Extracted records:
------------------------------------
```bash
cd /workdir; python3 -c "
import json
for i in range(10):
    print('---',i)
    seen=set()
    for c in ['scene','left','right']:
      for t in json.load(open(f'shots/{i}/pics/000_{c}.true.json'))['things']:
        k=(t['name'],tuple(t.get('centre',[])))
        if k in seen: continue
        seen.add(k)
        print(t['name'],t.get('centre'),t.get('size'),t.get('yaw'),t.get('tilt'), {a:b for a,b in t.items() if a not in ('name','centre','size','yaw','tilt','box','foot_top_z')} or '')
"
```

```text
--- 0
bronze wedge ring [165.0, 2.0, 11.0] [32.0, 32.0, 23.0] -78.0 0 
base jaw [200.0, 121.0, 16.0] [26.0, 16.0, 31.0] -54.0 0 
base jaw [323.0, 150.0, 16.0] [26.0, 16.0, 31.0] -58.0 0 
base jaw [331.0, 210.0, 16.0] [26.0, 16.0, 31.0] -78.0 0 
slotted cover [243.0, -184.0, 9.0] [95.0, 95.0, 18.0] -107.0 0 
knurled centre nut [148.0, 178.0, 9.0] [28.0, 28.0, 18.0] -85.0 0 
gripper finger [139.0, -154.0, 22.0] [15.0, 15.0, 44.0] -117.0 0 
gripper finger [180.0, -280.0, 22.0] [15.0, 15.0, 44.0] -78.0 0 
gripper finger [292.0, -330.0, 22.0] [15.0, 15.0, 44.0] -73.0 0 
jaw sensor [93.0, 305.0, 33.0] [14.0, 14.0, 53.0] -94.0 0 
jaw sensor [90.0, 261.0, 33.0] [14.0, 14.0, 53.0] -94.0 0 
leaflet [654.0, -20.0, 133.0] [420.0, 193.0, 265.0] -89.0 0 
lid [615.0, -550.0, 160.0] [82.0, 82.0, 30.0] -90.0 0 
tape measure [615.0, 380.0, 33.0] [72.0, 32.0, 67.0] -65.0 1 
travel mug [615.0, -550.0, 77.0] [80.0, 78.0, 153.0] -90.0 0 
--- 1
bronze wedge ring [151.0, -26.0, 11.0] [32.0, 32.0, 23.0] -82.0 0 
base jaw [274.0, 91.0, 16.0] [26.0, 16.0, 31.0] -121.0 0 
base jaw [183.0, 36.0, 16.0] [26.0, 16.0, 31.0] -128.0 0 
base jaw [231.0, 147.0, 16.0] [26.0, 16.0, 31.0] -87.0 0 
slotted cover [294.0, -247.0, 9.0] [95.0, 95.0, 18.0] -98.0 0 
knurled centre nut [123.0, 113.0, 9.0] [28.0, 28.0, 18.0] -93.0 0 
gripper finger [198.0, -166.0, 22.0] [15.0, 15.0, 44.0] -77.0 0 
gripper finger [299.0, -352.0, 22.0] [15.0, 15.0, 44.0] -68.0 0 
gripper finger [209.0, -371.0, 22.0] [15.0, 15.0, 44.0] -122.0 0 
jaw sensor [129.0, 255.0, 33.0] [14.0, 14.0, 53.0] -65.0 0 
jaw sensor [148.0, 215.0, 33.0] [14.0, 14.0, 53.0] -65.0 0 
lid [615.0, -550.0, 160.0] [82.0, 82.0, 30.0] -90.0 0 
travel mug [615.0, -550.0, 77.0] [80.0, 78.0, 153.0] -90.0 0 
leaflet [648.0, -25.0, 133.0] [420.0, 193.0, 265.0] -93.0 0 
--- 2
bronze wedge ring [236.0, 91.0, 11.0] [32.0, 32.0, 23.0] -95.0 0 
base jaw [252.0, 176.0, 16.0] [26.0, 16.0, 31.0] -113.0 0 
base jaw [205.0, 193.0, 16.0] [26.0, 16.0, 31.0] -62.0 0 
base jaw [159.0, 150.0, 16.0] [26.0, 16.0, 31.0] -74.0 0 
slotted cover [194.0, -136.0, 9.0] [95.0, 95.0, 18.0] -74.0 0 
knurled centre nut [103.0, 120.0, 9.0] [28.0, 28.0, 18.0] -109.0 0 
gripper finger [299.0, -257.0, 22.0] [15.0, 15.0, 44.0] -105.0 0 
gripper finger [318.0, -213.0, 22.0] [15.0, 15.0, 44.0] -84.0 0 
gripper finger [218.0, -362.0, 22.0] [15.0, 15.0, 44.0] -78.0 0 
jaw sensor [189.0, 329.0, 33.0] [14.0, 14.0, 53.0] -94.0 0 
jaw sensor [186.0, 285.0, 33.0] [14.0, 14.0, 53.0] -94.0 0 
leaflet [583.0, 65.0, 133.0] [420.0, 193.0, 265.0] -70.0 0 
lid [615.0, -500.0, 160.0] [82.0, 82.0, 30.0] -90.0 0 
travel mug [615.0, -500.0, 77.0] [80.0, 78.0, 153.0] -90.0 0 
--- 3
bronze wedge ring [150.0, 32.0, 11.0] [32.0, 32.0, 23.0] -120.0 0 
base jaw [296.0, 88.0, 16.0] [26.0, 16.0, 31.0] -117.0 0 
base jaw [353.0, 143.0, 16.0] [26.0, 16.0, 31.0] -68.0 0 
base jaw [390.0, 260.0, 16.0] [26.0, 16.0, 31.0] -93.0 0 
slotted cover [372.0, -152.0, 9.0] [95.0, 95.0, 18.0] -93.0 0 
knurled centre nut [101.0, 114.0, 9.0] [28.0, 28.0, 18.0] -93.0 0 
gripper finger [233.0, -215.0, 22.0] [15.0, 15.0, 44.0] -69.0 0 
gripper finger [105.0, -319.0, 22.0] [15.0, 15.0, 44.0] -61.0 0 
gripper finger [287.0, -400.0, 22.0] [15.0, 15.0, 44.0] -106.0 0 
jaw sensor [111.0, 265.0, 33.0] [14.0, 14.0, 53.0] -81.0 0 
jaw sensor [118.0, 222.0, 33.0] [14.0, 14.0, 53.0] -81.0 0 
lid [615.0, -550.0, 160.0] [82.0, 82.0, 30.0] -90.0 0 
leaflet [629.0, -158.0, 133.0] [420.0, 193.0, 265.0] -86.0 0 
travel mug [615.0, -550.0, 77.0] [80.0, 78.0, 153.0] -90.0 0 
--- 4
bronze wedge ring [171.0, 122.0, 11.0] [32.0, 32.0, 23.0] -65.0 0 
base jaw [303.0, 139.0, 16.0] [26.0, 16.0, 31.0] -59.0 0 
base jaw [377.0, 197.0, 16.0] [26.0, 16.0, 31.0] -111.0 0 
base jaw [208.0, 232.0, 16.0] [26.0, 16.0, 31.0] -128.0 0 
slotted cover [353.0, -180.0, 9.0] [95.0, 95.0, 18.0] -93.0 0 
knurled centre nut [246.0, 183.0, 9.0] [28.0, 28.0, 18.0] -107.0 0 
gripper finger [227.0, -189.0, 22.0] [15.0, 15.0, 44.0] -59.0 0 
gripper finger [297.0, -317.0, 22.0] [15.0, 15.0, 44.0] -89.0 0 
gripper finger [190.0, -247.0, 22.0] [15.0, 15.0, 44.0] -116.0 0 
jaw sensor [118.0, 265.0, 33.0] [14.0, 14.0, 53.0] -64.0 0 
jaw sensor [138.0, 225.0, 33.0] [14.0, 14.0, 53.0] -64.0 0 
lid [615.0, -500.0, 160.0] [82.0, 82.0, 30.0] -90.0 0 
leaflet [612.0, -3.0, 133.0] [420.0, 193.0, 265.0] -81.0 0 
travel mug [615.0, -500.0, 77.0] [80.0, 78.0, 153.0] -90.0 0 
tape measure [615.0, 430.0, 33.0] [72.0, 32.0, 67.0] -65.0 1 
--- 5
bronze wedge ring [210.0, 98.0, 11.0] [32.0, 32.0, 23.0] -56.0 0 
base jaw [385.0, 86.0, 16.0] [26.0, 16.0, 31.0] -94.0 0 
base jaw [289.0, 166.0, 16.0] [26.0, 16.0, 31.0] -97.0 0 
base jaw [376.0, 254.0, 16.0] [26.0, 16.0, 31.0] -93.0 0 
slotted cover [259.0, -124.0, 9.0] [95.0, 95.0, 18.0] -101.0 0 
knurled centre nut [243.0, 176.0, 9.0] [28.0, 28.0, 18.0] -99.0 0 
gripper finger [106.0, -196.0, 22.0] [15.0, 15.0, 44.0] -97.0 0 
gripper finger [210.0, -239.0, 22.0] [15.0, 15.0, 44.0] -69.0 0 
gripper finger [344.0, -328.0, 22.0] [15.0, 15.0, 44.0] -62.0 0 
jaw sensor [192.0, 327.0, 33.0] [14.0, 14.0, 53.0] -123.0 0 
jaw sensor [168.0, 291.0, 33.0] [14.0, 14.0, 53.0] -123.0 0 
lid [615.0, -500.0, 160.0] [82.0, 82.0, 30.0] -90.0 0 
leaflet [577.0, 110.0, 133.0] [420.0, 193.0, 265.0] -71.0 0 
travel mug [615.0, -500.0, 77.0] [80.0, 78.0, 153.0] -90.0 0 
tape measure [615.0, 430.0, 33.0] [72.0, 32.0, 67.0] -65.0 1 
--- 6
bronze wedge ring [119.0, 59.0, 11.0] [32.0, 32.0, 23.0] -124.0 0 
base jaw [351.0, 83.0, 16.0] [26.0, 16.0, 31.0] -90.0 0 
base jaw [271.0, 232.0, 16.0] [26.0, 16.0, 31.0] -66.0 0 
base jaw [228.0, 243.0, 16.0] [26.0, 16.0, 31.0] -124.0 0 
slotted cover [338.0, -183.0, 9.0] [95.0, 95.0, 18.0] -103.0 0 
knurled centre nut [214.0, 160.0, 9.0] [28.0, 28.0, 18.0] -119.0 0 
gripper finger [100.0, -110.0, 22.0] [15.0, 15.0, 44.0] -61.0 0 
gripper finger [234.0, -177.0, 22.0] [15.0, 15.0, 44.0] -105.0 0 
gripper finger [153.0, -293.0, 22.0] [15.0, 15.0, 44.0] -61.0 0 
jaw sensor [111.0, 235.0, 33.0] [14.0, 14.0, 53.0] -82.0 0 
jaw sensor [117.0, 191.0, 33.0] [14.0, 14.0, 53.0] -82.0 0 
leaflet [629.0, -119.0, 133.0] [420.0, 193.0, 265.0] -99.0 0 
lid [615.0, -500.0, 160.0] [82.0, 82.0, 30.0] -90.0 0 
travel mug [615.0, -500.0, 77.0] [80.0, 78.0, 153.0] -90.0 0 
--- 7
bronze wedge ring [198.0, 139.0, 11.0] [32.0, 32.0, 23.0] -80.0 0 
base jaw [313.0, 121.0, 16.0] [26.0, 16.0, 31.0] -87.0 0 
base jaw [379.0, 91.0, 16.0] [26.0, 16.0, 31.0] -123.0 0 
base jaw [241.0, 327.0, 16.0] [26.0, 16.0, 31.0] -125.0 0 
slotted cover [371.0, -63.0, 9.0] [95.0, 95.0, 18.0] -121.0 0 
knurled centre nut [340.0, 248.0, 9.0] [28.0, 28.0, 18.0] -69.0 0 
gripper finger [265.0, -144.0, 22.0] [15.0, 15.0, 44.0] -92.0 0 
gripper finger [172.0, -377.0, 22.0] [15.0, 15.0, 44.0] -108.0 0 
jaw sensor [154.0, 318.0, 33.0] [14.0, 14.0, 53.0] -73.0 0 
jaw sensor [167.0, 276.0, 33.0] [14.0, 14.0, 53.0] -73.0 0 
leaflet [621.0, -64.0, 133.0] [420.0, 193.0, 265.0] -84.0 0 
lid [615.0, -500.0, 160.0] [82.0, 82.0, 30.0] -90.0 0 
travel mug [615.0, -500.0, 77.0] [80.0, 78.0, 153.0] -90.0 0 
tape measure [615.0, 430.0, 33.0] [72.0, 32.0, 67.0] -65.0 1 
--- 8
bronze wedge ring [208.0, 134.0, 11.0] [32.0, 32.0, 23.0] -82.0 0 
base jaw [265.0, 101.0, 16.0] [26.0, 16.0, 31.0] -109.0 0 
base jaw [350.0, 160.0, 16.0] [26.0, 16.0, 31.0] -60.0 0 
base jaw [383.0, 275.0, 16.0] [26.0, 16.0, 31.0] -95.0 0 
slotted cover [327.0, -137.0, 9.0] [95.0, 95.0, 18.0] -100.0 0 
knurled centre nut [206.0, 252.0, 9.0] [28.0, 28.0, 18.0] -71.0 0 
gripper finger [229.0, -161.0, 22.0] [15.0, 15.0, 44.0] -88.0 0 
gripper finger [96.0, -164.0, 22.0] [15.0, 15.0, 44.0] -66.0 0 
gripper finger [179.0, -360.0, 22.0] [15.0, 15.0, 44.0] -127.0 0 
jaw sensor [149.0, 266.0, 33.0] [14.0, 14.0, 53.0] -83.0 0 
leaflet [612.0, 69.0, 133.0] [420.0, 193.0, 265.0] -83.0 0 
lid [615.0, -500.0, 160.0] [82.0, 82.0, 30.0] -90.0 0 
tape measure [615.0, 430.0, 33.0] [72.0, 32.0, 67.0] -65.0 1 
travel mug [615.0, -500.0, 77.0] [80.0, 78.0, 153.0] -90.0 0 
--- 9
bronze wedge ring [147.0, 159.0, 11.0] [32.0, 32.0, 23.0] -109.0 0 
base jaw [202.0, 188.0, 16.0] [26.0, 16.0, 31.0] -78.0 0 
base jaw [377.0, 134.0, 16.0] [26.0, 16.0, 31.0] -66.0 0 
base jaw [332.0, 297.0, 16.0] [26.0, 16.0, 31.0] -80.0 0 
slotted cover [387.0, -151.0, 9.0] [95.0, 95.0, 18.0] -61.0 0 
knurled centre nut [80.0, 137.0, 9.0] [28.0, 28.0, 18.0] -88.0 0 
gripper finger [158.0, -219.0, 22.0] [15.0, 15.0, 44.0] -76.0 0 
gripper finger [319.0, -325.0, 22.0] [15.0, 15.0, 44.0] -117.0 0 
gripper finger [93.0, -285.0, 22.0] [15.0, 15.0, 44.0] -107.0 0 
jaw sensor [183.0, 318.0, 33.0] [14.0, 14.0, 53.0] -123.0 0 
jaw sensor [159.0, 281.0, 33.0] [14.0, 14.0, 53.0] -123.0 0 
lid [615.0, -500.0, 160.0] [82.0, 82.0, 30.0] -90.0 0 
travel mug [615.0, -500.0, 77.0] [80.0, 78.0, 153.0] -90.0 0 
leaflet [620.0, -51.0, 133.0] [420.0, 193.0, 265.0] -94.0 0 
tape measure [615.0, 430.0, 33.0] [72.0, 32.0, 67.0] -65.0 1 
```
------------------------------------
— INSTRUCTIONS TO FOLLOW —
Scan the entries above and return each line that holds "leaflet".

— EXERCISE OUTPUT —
leaflet [654.0, -20.0, 133.0] [420.0, 193.0, 265.0] -89.0 0 
leaflet [648.0, -25.0, 133.0] [420.0, 193.0, 265.0] -93.0 0 
leaflet [583.0, 65.0, 133.0] [420.0, 193.0, 265.0] -70.0 0 
leaflet [629.0, -158.0, 133.0] [420.0, 193.0, 265.0] -86.0 0 
leaflet [612.0, -3.0, 133.0] [420.0, 193.0, 265.0] -81.0 0 
leaflet [577.0, 110.0, 133.0] [420.0, 193.0, 265.0] -71.0 0 
leaflet [629.0, -119.0, 133.0] [420.0, 193.0, 265.0] -99.0 0 
leaflet [621.0, -64.0, 133.0] [420.0, 193.0, 265.0] -84.0 0 
leaflet [612.0, 69.0, 133.0] [420.0, 193.0, 265.0] -83.0 0 
leaflet [620.0, -51.0, 133.0] [420.0, 193.0, 265.0] -94.0 0 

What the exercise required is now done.